You want to prove drugs are down in your sector? Send your guys on “search and avoid” missions where there aren’t any drugs.

That’s half the scam. The other way to manipulate the numbers is to let officers know they should downgrade charges from felonies to misdemeanors. So you call a straight-up robbery a “petit larceny,” a burglary becomes “lost property,” a rape a “sexual assault.”

Boom—crime is down.

Moneyball.

“There’s a heroin epidemic,” Sykes says, “and we’re on the front lines.”

They must have really cracked Inspector McGivern’s nuts at the CompStat meeting, Malone thinks, and he passed the pain along to Sykes.

So he hands it off to us.

And we’ll pass it down to a bunch of low-level dealers, addicts who sell so they can score, and fill the house with a bunch of arrests so Central Booking will flow with puke from junkies jonesing, and bog down the court dockets with quivering losers pleading out and then going back to jail to score more smack. Come out still addicted, and start the whole cycle all over again.

But we’ll make par.

The suits at One Police can say as much as they want that there are no quotas, but every guy on the Job knows there are. Back in the “broken windows” days, they were writing summonses for everything—loitering, littering, jumping a subway stile, double-parking. The theory was if you didn’t come down on the small stuff, people would figure it was okay to do the big stuff.

So they were out there writing a lot of bullshit C-summonses, which forced a lot of poor people to take time off work they couldn’t afford to go to court to pay fines they couldn’t pay. Some just skipped their court days and got “no-show” warrants, so their misdemeanors escalated to felonies and they were looking at jail time for tossing a gum wrapper on the sidewalk.

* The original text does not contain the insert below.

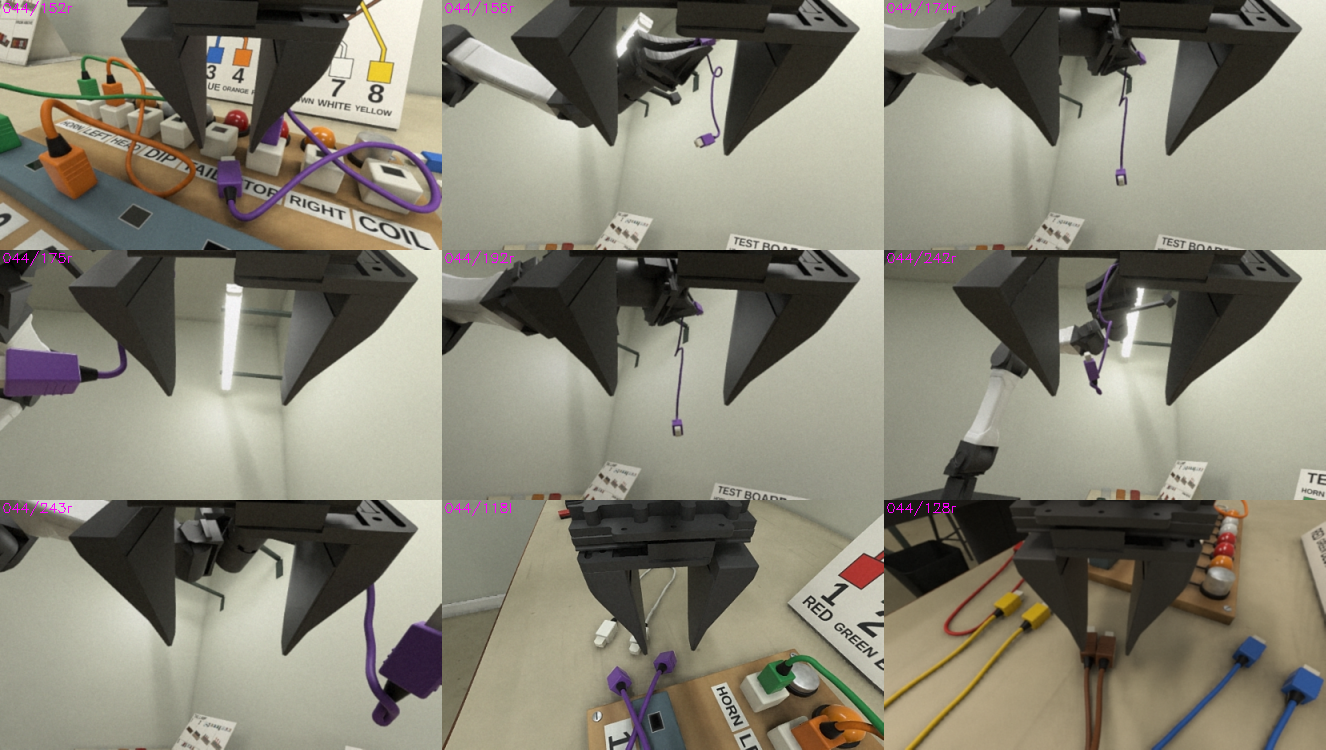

It provoked a lot of anger toward the police.

Then there were the 250s.

The stop and frisks.

Which basically meant that if you saw a young black kid on the street, you stopped him and shook him down. It caused a lot of resentment, too, and got a lot of negative media, so we don’t do that anymore, either.

Except we do.

Now the quota that isn’t is heroin.

“Cooperation,” Sykes is saying, “and coordination are what makes us a task force and not just separate entities officed in the same space. So let’s work together, gentlemen, and get this thing done.”

Rah fuckin’ rah, Malone thinks.

Sykes probably doesn’t realize that he’s just given his people contradictory instructions—work their sources and make heroin arrests—doesn’t even get that you work your sources by popping them with drugs and then not arresting them.

They give you information, you give them a pass.

That’s the way it works.

What’s he think, a dealer is going to talk to you out of the goodness of his heart, which he doesn’t have anyway? To be a good citizen? A dealer talks to you for money or drugs, to skate on a charge or to fuck a rival dealer. Or maybe, maybe, because someone is fucking his bitch.

That’s it.

The guys on Da Force don’t look too much like cops. In fact, Malone thinks as he looks around, they look more like criminals.

The undercovers look like junkies or dope slingers—hoodies, baggy pants or filthy jeans, sneakers. Malone’s personal favorite, a black kid called Babyface, hides under a thick hood and sucks on a big pacifier as he looks up at Sykes, knowing the boss isn’t going to say shit about it because Babyface brings home the bacon.

The plainclothes guys are urban pirates. They still have tin shields—not gold—under their black leather jackets, navy peacoats and down vests. Their jeans are clean but not creased, and they prefer Chelsea boots to tennis shoes.